1 thought on “How to buy gold in a bank”

  1. Investors buy gold in the bank, through the following ways:
    . The gold trading in the account of the precious metal in the account is similar to the futures transaction method. Essence Generally, the US dollar gold (exchange) and USD funds (banknotes) are generally purchased. It is expressed in the US dollar / ounce. The minimum trading unit is 0.1 ounces. When performing short operation, investors need to transfer funds to the deposit account. Use the funds in the deposit account for the transaction.
    . The accumulation of gold
    The golden accumulation is similar to the fund's fixed investment operation. Investors need to set the accumulation amount, the accumulation period, select the accumulation cycle, and buy automatically. Once the accumulation plan is set, the accumulation amount can be frozen from the investor's capital account, and the accumulation plan will be implemented from the next trading day.
    . Paper gold
    Paper gold is a kind of bookkeeping gold, which is linked to the price of spot gold (London gold), and adopts a 24 -hour uninterrupted transaction model. The trend is basically the same as the spot gold trend. Investors can buy at CCB's mobile banking or go to the bank counter.
    This has the following characteristics: one -way transaction, that is, investors can only do more; no leverage; cannot be replaced with physical objects; paper gold adopts T 0 delivery method.
    [Extended information]
    Gold spot investment, also known as gold spot transactions. In popular terms, it is to buy and sell with the rise and fall of the gold price, and obtain profits from the difference.
    Gold spot investment transactions include golden solid gold transactions, paper gold transactions, gold futures transactions, leveraged spot gold transactions. At present, the most popular and profitable on the market is the fourth transaction -leverage gold spot transaction.

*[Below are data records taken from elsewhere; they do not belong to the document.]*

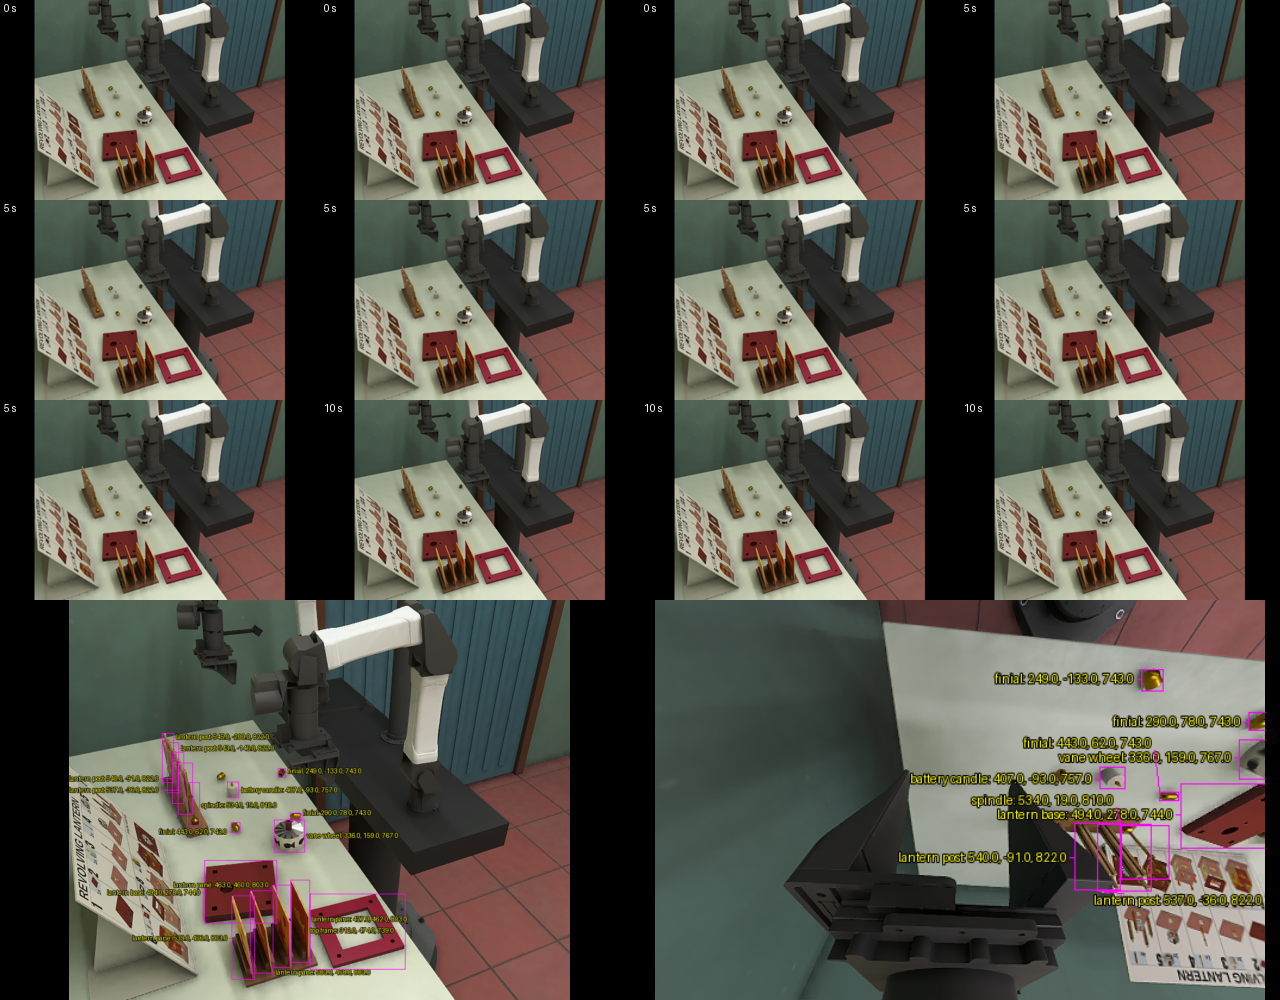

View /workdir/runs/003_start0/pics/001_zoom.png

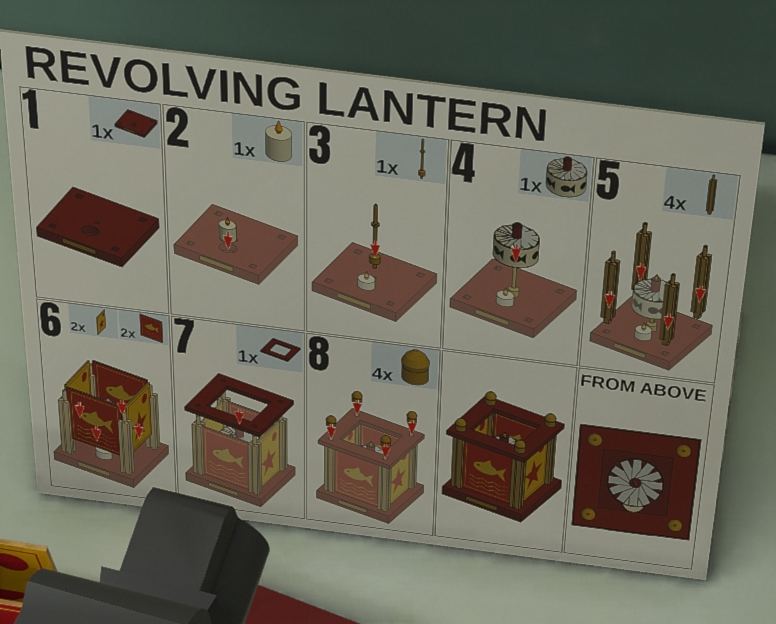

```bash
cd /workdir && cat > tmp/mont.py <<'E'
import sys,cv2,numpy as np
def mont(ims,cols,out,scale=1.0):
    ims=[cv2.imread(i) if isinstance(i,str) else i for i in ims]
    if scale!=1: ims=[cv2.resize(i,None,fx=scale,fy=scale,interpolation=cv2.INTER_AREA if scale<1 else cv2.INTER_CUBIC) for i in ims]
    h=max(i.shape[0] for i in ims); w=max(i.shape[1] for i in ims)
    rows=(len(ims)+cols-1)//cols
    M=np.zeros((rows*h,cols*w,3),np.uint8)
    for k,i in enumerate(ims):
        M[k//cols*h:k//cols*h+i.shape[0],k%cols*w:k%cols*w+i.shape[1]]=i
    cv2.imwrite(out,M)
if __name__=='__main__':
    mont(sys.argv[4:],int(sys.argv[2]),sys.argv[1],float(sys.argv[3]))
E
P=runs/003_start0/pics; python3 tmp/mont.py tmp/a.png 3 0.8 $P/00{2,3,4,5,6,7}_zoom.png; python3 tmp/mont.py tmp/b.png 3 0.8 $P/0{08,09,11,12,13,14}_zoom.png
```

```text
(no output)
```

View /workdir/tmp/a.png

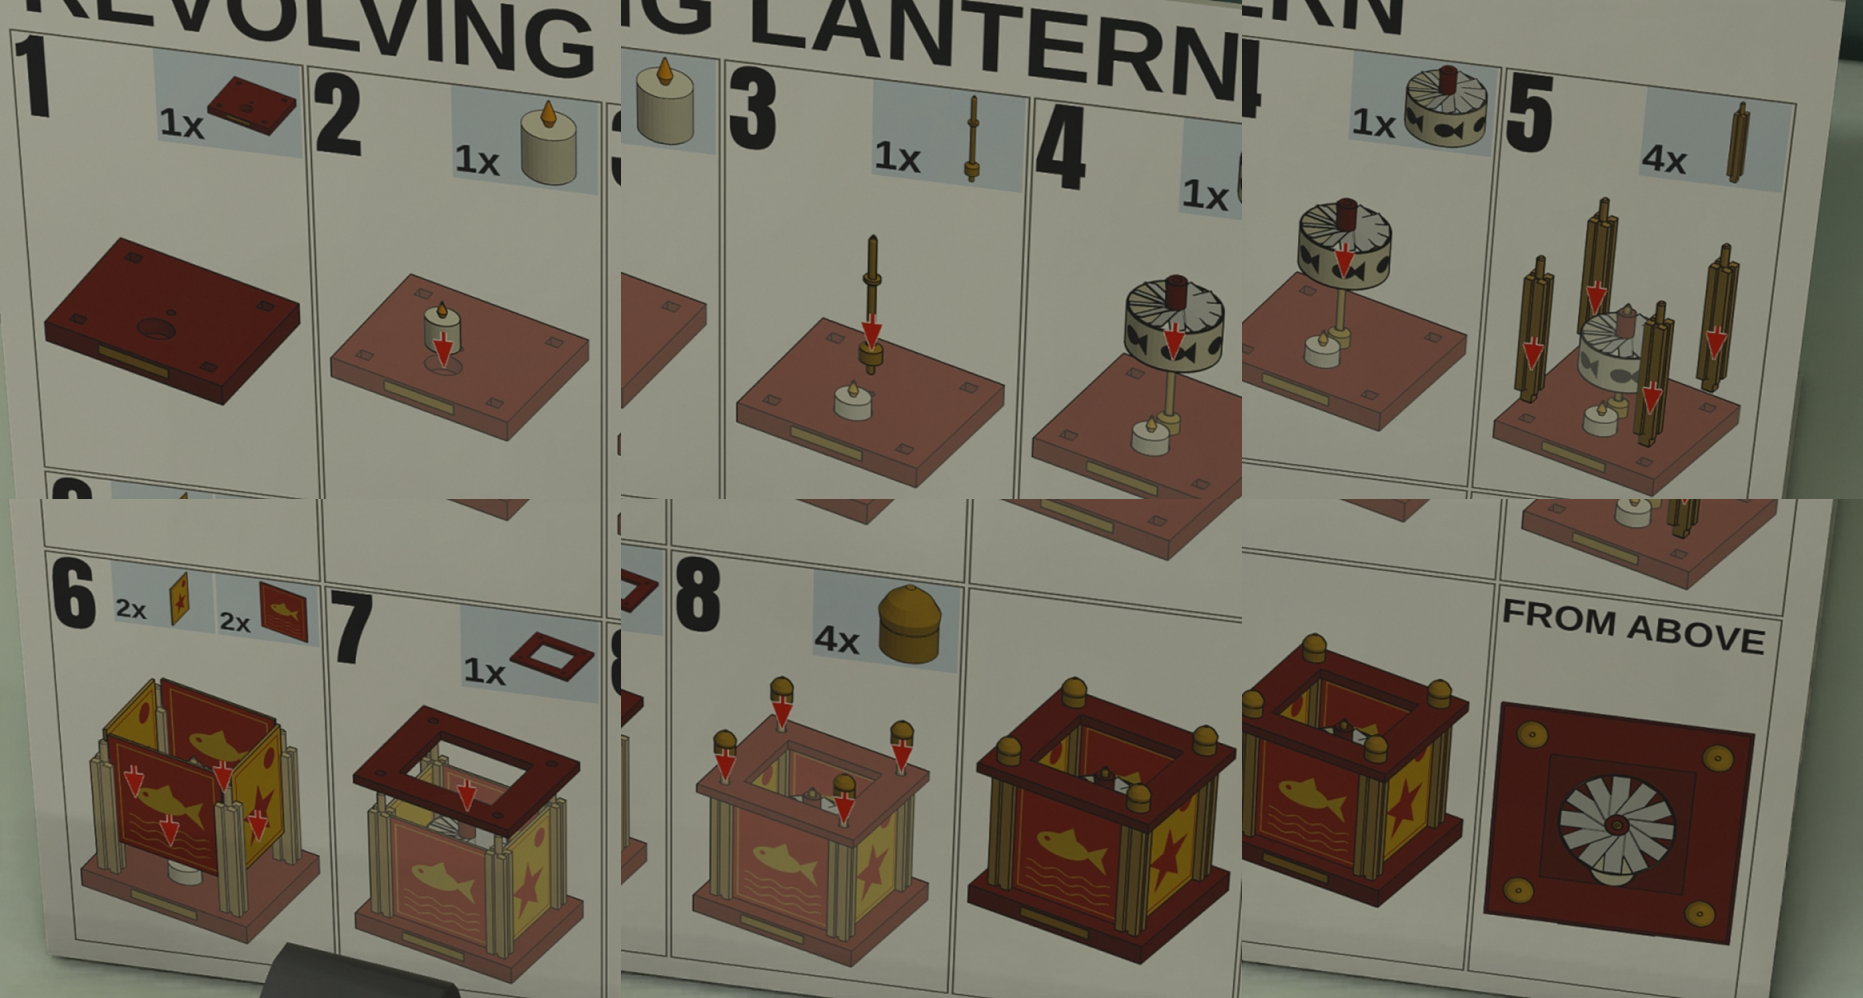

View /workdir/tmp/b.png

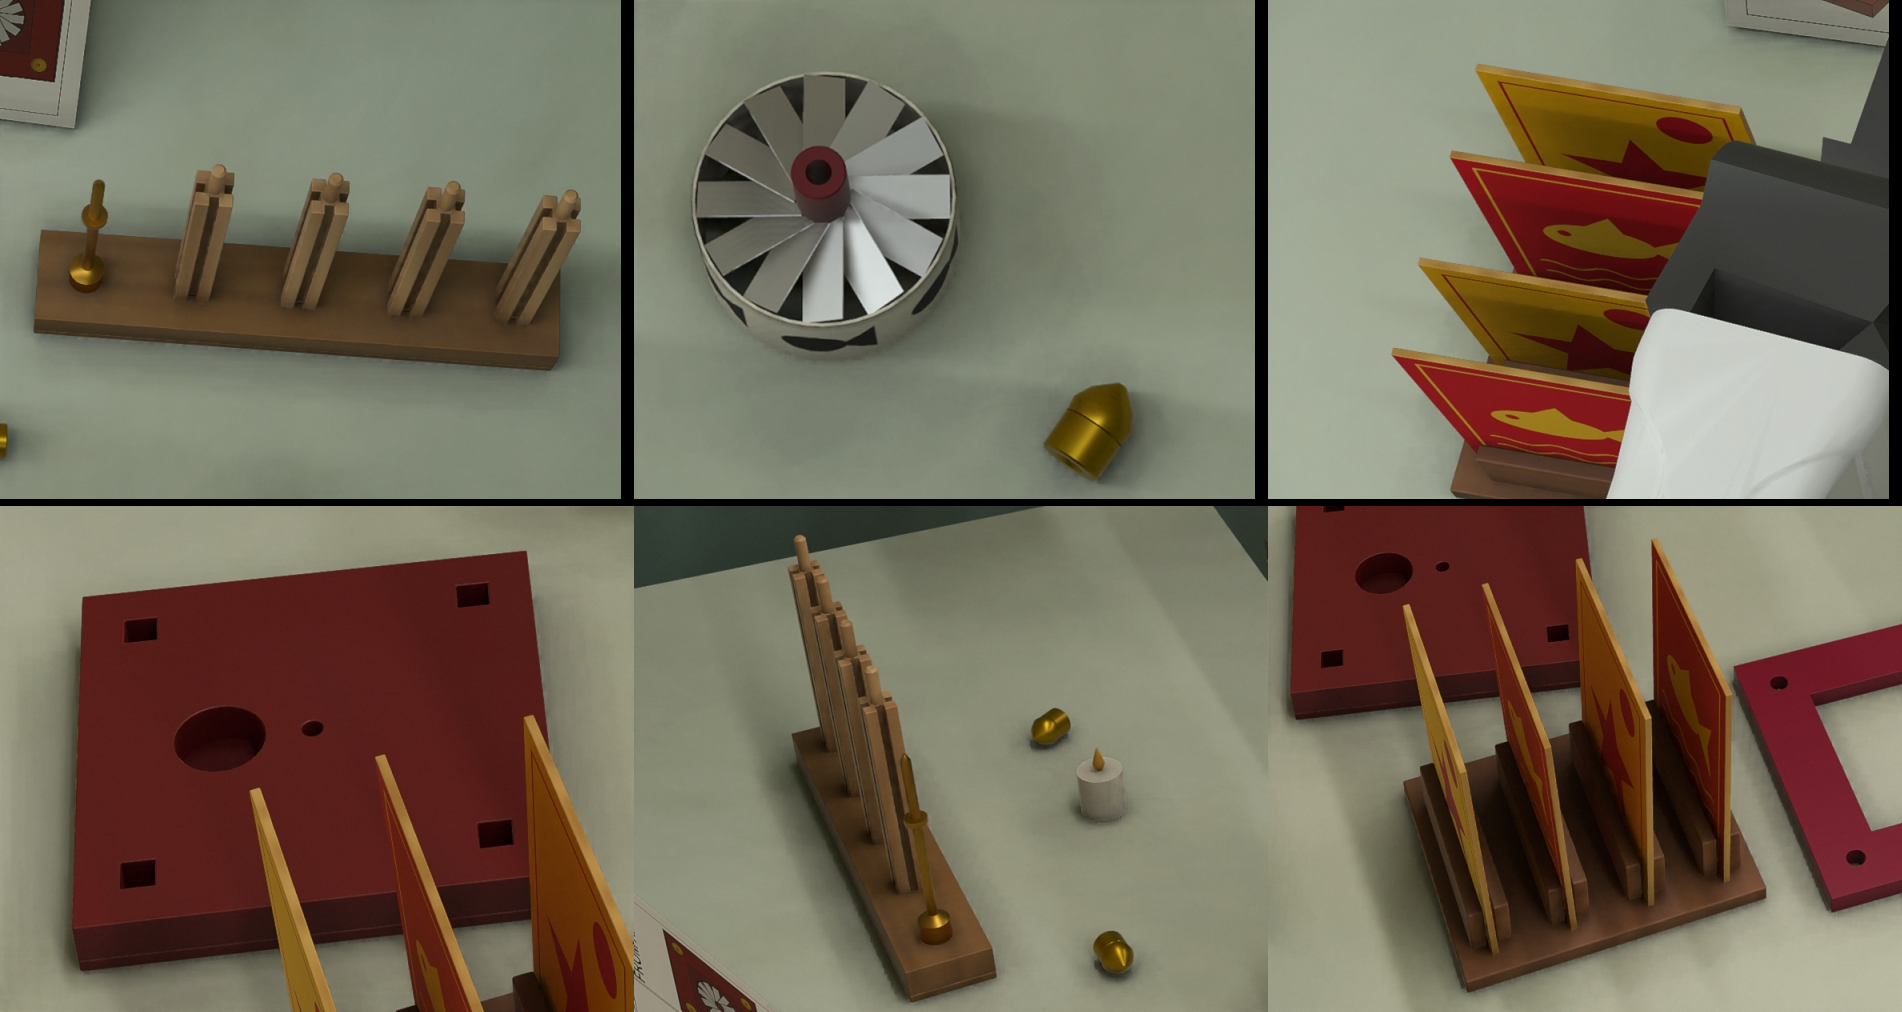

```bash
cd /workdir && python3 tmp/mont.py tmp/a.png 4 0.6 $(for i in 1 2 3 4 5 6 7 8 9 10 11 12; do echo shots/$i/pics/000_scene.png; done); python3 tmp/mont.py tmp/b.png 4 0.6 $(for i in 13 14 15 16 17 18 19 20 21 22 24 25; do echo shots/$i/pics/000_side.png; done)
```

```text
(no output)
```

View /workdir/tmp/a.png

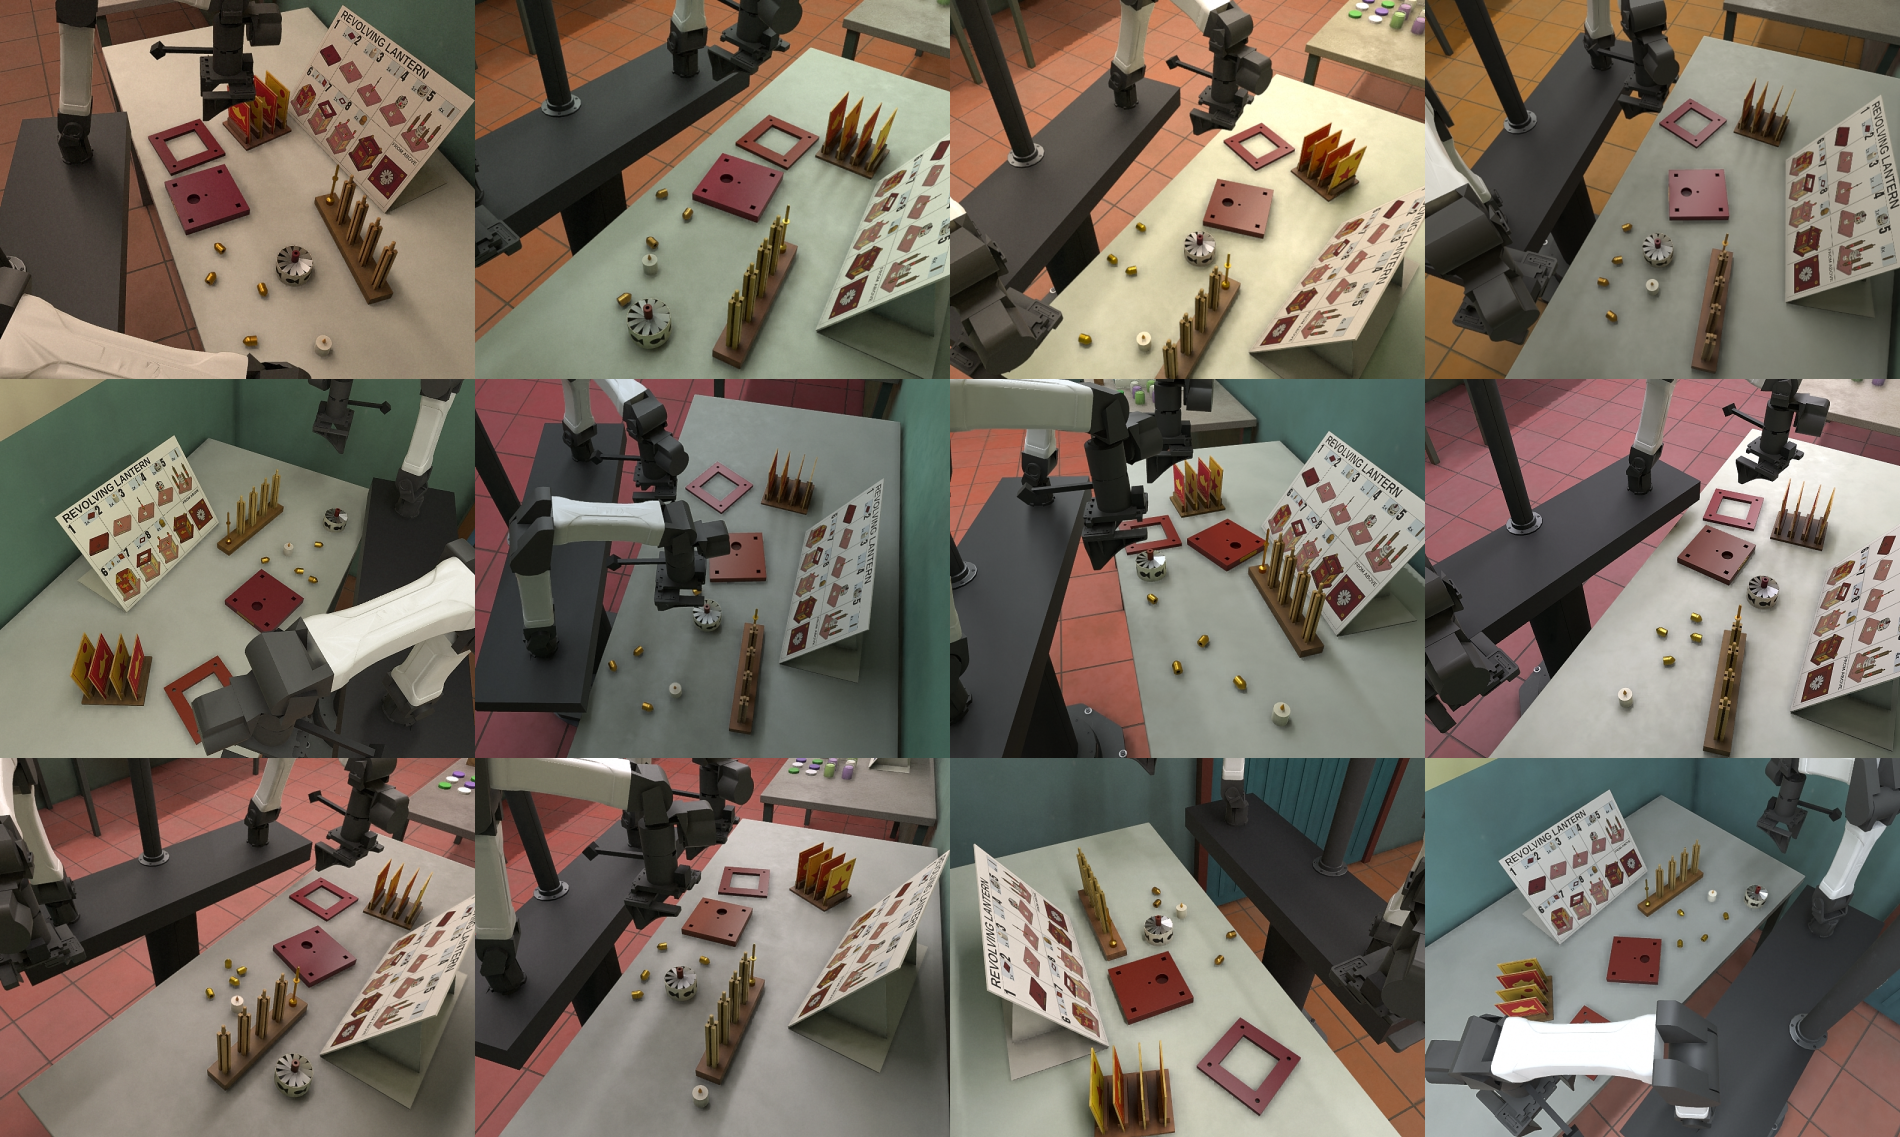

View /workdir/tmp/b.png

    The leverage gold spot transaction refers to the use of contract -based gold spot transactions using the principle of leverage. Simply put, it is a deposit transaction. So what is a deposit transaction? For example: a 10 -dollar stone, you can own and use it with a deposit of 1 yuan, so that if you have 10 yuan, you can have 10 ten dollars of stones. 1 yuan, turning into 11 yuan, you sell them so that you make 10 yuan purely. The deposit transaction is to use this leverage principle to work with money.
    Gold -gold spot transactions are leveraged investment methods based on the real -time market of the international gold market. Two -way transactions means that investors can buy gold to rise or buy gold to fall. In this way, no matter how the gold price trends, investors always have more opportunities to make a profit. At the same time, the investment uses T 0 trading method, which is more flexible than stocks. Coupled with the use of online trading platforms to achieve convenient, fast and accurate transactions in time.